For the next poor soul coming here in search of an answer, here are some good news. The new semantics with try_table and exnref allow to generically support try..finally constructs for all exceptions, irrespective of their tags and of whether your compiler generated them or not. We implemented it for the Scala-to-Wasm compiler.

For the full deal of details, you can find our implementation and the big accompanying documentation comment at:
https://github.com/scala-js/scala-js/blob/v1.17.0/linker/shared/src/main/scala/org/scalajs/linker/backend/wasmemitter/FunctionEmitter.scala#L3572

tl;dr The scheme is a variant of #158 (comment) that uses a try_table with catch_all_ref to deal with all exceptions. In addition, it uses a different $control variable for each finally block: indeed, if there is a try..finally inside a finally, they may both require a different $control result, which are both live at the same time. Moreover, it can deal with try..finally and blocks in expression position (therefore with non-empty (result ...) clauses).
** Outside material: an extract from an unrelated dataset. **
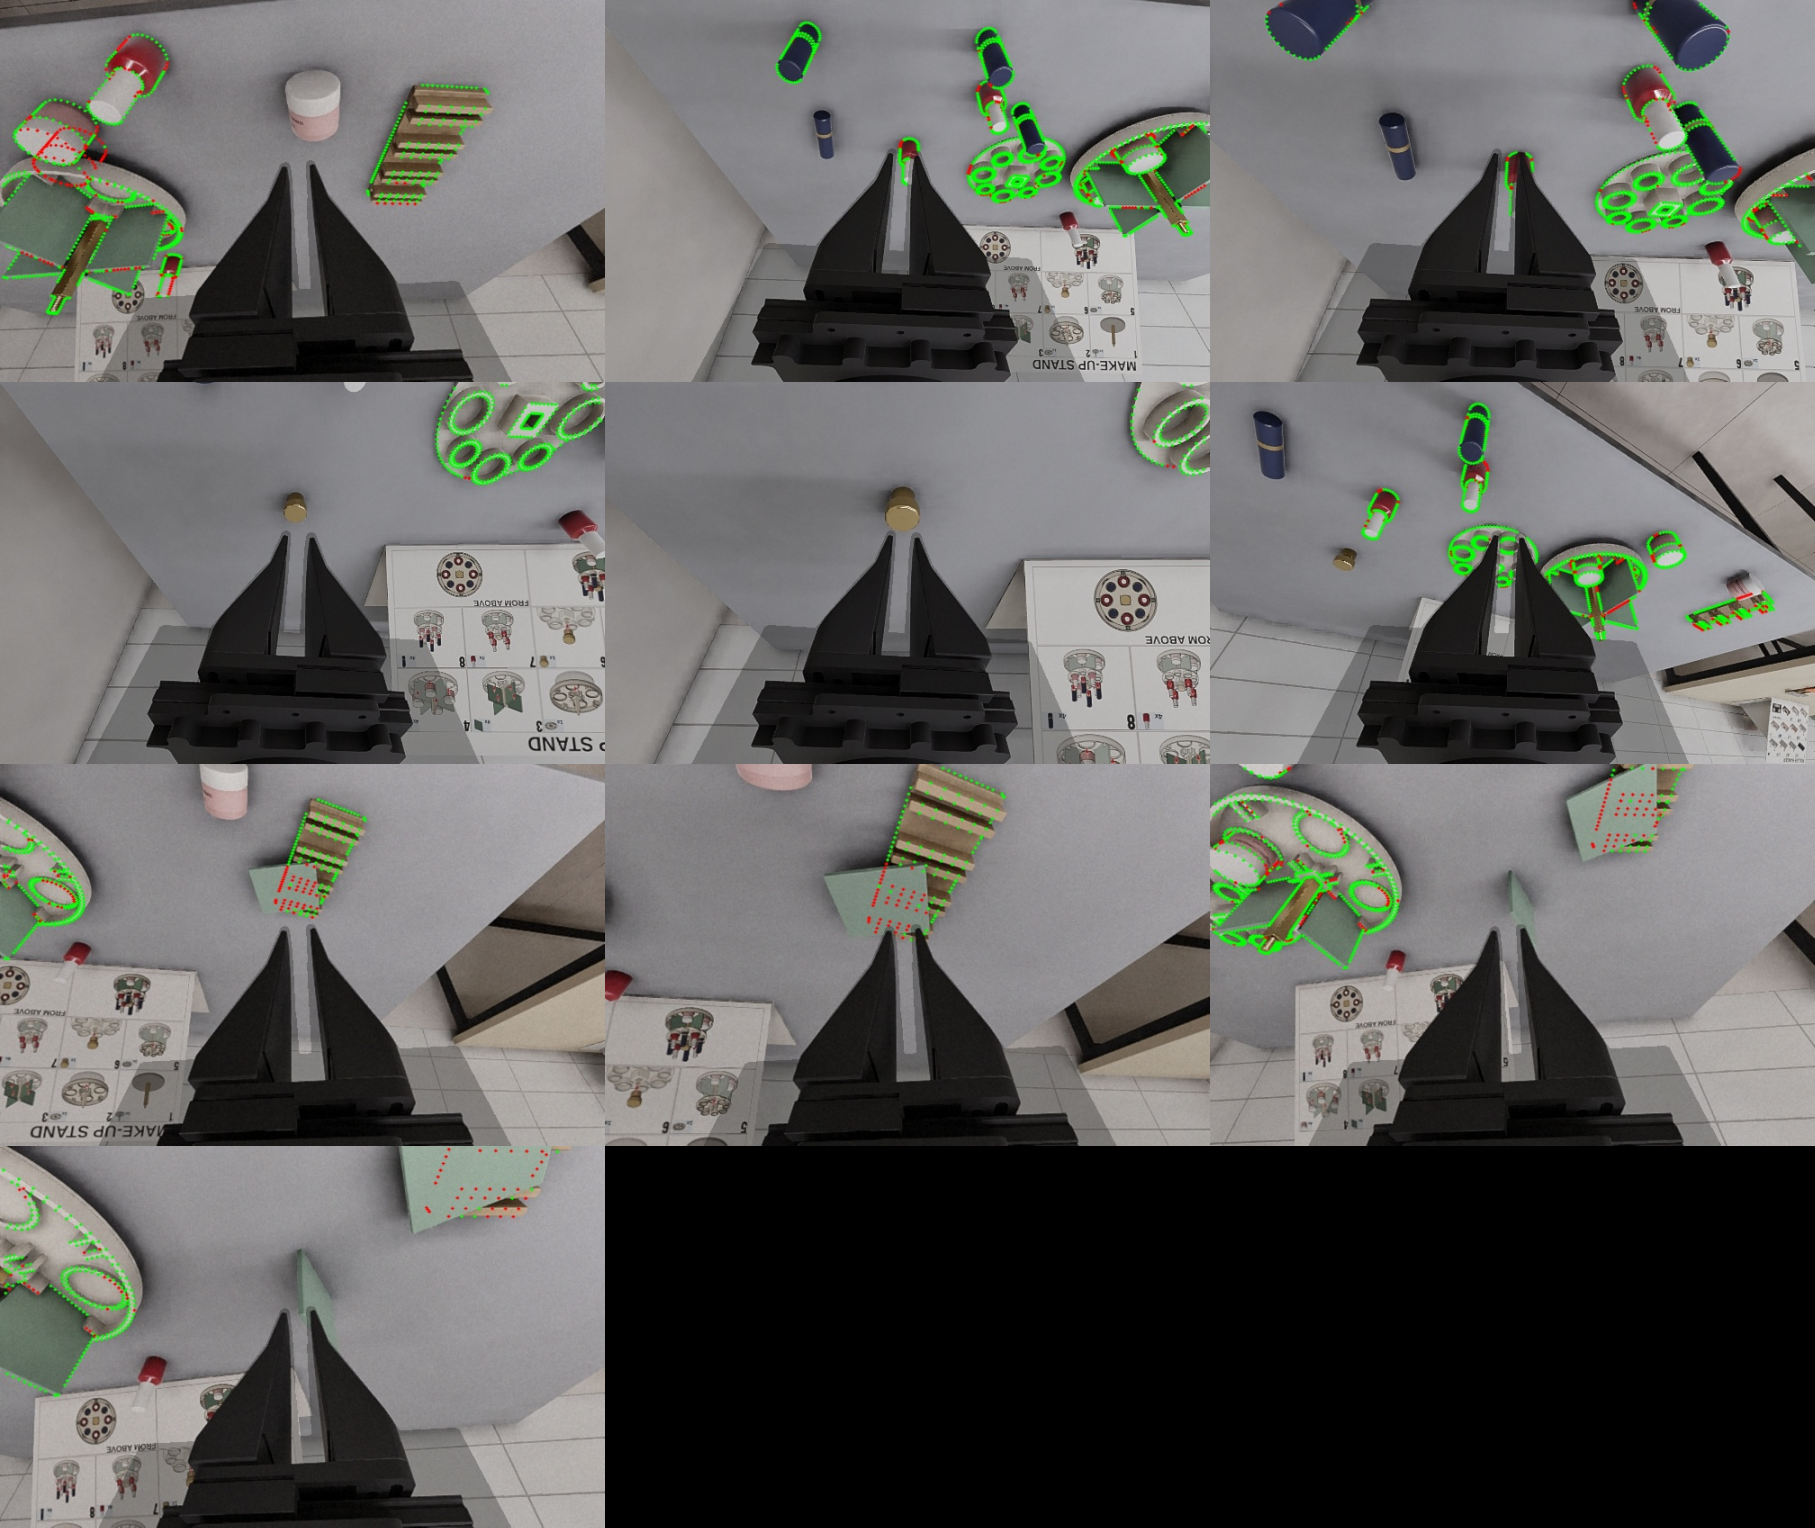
To give you an idea, the try..finally blocks are compiled as follows (our $destinationTag locals correspond to $control in the previous comment):

block $innerDone (result i32)
  block $innerCatch (result exnref)
    block $innerCross
      try_table (catch_all_ref $innerCatch)
        ; [...] body of the try

        local.set $innerTryResult
      end ; try_table

      ; set destinationTagInner := 0 to mean fall-through
      i32.const 0
      local.set $destinationTagInner
    end ; block $innerCross

    ; no exception thrown
    ref.null exn
  end ; block $innerCatch

  ; now we have the common code with the finally

  ; [...] body of the finally

  ; maybe re-throw
  block $innerExnIsNull (param exnref)
    br_on_null $innerExnIsNull
    throw_ref
  end

  ; re-dispatch after the outer finally based on $destinationTagInner

  ; first transfer our destination tag to the outer try's destination tag
  local.get $destinationTagInner
  local.set $destinationTagOuter

  ; now use a br_table to jump to the appropriate destination
  ; if 0, fall-through
  ; if 1, go the outer try's cross label because it is still on the way to alpha
  ; if 2, go to beta's cross label
  ; default to fall-through (never used but br_table needs a default)
  br_table $innerDone $outerCross $betaCross $innerDone
end ; block $innerDone

For more context, please see the full code comment that I linked above.